Вполне логично, что литовцы не стали делать акцента на Зубове и его забавах с императрицей Всероссийской, но провели его среди прочих властителей имения, начиная с Сапеги из Великого Княжества, которое, как известно, еще в позднем Средневековье реализовало концепцию "от Балтийского до Черного моря". В стиле — "все будет Литва" — несколько залов дворца уставлены всяческими плетеными кожаными постолами, угольными утюгами, прялками, патефонами, керосиновыми фонарями и прочими предметами быта самобытности крестьянства. Проходя мимо некоторых экспонатов, можно услышать мелодии в духе ля–минор типа шансонного радио, опять–таки опознавая единые культурные корни Восточной Европы.

Из века в век несутся воды… Фото автора.
Представлена также впечатляющая коллекция галстуков литовского журналиста, экспозиция фотокарточек живой природы (слава богу, тут хотя бы не стреляли), а также втащены массивные настольные часы, письменный стол, интерьеры кабинета директора Жагарской гимназии.
Вишневая столица на две тысячи
Жагаре сейчас — милейший, сонный, пропитанный солнцем городишко на пару тысяч человек. Принадлежа к Йонишкскому району, он как бы провинция провинции. Но… по возрасту на три года старше Риги. Служит сейчас местом паломничества туристов из соседней страны. То и дело слышишь латышскую речь на улицах или в магазинах.
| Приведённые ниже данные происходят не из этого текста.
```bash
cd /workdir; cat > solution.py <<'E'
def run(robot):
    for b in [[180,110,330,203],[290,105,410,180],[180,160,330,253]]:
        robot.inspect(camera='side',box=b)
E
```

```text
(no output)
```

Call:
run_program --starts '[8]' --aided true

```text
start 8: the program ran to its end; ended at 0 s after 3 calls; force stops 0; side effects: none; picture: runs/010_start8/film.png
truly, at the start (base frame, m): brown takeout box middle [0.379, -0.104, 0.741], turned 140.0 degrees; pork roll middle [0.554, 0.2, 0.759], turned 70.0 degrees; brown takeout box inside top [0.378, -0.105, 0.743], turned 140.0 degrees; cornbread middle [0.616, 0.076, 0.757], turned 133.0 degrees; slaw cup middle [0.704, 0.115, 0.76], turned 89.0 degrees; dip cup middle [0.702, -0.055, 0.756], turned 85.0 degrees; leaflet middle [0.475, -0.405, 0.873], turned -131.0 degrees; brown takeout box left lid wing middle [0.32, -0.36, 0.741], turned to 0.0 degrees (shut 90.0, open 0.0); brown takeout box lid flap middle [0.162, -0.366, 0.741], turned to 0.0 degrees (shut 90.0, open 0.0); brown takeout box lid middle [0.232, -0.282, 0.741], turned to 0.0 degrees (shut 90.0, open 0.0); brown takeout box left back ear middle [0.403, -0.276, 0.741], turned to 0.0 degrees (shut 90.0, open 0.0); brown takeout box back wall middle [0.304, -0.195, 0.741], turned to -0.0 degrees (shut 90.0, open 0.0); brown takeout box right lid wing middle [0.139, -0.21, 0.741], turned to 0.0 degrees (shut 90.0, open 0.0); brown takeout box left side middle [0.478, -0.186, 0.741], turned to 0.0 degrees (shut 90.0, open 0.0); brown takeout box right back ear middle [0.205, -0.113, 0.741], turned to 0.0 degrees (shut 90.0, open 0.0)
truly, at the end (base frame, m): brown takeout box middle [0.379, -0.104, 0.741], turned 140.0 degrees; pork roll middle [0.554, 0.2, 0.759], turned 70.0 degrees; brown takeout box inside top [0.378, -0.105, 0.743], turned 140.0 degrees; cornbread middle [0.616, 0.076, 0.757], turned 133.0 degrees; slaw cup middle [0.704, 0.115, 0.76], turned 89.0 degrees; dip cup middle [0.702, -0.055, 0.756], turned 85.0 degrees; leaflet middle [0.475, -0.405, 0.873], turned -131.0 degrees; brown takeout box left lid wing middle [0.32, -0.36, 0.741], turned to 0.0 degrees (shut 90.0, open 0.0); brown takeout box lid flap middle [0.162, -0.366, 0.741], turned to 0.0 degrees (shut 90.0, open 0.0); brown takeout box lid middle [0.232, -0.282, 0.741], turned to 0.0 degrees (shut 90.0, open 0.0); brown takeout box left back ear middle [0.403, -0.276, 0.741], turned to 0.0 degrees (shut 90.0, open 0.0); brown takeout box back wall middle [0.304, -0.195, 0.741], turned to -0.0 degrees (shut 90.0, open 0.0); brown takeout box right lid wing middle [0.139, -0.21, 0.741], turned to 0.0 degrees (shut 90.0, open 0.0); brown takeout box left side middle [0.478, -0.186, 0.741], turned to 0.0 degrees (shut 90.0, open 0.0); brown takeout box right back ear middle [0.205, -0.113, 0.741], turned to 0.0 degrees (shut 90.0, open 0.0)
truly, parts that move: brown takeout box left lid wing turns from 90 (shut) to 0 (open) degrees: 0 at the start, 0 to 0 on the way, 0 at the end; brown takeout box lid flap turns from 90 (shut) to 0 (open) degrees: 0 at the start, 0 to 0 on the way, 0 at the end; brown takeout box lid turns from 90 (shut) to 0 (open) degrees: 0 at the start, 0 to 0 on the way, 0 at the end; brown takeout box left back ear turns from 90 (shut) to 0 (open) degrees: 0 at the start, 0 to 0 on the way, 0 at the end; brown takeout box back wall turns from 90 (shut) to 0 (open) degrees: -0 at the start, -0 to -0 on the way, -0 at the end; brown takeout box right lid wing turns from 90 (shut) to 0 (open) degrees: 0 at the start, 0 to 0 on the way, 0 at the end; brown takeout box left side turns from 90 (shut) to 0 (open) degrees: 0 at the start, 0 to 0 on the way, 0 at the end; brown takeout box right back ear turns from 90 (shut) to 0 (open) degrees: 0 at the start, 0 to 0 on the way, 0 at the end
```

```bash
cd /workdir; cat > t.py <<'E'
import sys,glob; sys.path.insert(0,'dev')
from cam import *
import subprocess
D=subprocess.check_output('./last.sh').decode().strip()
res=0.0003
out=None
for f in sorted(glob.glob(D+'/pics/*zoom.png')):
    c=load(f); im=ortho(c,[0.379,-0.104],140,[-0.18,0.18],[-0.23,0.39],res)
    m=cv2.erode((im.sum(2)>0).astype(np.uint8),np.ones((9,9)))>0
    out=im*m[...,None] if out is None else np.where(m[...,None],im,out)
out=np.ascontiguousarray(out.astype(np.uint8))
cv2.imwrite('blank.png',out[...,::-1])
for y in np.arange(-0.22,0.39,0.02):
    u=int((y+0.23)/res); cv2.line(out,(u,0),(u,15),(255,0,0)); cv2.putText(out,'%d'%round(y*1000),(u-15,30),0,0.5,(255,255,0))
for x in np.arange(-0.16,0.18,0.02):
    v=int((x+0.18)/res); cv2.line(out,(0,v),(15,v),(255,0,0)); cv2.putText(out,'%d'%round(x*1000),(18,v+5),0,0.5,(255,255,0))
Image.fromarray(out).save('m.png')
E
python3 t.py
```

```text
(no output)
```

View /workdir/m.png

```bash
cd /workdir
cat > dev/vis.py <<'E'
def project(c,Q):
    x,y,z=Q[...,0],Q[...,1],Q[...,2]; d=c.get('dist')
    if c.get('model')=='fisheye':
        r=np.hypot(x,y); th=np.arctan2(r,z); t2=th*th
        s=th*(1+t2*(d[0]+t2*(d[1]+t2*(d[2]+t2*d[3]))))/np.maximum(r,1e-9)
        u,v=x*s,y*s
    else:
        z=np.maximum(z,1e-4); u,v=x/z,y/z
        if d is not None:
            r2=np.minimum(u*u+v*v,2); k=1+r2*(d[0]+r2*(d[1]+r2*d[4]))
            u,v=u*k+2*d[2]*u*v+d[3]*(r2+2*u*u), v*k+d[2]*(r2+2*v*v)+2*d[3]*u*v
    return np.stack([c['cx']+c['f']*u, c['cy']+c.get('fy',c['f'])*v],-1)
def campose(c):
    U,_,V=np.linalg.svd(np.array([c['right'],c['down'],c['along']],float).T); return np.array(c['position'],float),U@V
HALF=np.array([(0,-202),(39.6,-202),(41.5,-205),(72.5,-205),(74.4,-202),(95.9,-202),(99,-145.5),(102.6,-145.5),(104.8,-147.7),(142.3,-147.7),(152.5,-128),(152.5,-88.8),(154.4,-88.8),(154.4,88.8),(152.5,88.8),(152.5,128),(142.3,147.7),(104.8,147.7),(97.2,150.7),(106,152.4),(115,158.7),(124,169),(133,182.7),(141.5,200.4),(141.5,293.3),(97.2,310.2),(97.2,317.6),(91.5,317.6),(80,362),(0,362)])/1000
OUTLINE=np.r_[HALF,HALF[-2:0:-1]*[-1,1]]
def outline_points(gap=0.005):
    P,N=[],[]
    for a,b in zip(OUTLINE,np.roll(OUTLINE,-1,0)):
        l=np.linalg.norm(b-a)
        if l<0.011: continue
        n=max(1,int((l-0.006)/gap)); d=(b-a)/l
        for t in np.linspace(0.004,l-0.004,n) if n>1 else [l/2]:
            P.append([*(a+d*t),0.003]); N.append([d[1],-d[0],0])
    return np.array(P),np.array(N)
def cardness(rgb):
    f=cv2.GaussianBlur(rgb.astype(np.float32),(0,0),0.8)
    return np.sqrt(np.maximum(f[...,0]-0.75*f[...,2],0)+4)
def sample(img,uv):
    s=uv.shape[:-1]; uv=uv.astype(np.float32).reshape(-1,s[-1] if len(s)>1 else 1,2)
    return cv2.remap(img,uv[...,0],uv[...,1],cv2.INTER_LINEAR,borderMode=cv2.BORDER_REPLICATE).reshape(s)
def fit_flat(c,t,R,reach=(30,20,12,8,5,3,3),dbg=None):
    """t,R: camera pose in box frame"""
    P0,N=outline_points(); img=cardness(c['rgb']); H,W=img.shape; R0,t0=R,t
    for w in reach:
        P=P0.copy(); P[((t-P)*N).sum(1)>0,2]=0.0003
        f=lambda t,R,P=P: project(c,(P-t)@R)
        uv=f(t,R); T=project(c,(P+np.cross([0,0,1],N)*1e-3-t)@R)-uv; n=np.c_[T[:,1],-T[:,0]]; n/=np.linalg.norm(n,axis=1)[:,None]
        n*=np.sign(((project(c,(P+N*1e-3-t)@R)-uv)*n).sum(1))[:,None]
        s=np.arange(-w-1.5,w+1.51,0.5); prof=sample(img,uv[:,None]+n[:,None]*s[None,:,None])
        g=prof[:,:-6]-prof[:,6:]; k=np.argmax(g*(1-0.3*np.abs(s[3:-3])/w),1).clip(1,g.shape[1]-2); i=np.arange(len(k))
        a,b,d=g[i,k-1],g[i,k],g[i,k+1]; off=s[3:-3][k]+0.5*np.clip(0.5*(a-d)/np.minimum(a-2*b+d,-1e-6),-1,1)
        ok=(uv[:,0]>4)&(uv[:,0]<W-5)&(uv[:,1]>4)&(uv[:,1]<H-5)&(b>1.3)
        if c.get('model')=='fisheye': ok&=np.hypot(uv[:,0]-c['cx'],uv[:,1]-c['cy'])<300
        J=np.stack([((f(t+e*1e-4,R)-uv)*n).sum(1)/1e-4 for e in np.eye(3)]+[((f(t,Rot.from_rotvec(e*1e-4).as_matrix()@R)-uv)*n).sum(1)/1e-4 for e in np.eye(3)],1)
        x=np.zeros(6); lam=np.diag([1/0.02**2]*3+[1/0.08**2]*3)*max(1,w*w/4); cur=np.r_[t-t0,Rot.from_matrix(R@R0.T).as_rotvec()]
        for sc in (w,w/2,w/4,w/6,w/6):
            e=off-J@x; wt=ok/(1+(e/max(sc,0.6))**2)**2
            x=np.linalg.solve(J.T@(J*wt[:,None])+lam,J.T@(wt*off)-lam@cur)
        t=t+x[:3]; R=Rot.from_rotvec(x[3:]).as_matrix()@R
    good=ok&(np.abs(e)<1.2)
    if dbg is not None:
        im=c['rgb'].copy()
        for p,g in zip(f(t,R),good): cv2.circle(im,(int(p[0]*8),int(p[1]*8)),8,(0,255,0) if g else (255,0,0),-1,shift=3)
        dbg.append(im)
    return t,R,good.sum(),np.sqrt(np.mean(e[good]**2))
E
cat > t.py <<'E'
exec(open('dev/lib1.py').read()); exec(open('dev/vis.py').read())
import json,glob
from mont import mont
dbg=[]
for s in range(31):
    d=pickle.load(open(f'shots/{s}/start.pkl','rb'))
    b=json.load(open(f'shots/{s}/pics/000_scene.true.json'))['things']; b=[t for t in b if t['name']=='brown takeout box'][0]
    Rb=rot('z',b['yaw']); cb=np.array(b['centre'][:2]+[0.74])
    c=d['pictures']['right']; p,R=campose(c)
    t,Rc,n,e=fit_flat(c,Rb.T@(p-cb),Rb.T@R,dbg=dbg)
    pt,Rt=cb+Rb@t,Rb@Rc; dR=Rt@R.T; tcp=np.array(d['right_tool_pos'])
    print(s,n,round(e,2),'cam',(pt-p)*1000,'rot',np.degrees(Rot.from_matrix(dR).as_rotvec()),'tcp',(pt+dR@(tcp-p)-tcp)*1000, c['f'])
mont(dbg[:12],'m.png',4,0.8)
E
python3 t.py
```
На главной площади целых три супермаркета разных литовских марок. Цены те же, что у нас — ну, разве крошечку пониже, но выбор совсем другой. Масса всяческих национальных вкусняшек от здешних мясников, сыроваров, кондитеров. Можно заметить, что в торговые сети Литвы несколько более попадает местная продукция, общих брендов с нами немного. А вот и торговлюшка текстилем — предлагаются приличные льняные платья.

Храм в Жагаре. Фото автора.
Как воспоминание про то, что представляло собой Жагаре до Второй мировой — на каждом доме бронзовая табличка с указанием, мол, жил тут такой Мотель Каплан и имел, предположим, мануфактурную продажу. Подавляющее большинство довоенных жителей было истреблено в Холокосте. Очень немногих спасли местные жители, в честь праведников мира стоит крест у романтического храма Апостолов Петра и Павла.
В Жагаре можно встретить и малый архитектурный акцент — громадные вишни, ведь мы в краю, славящемся своим садоводством. Все тот же теплый климат играет. Природа благожелательно подправлена — у озера зубовского поместья шумит искусственный водопад. Вдали виднеется поседевшего камня ветряная мельница, крылья — отсутствуют. Все–таки старый барин не вернется никогда.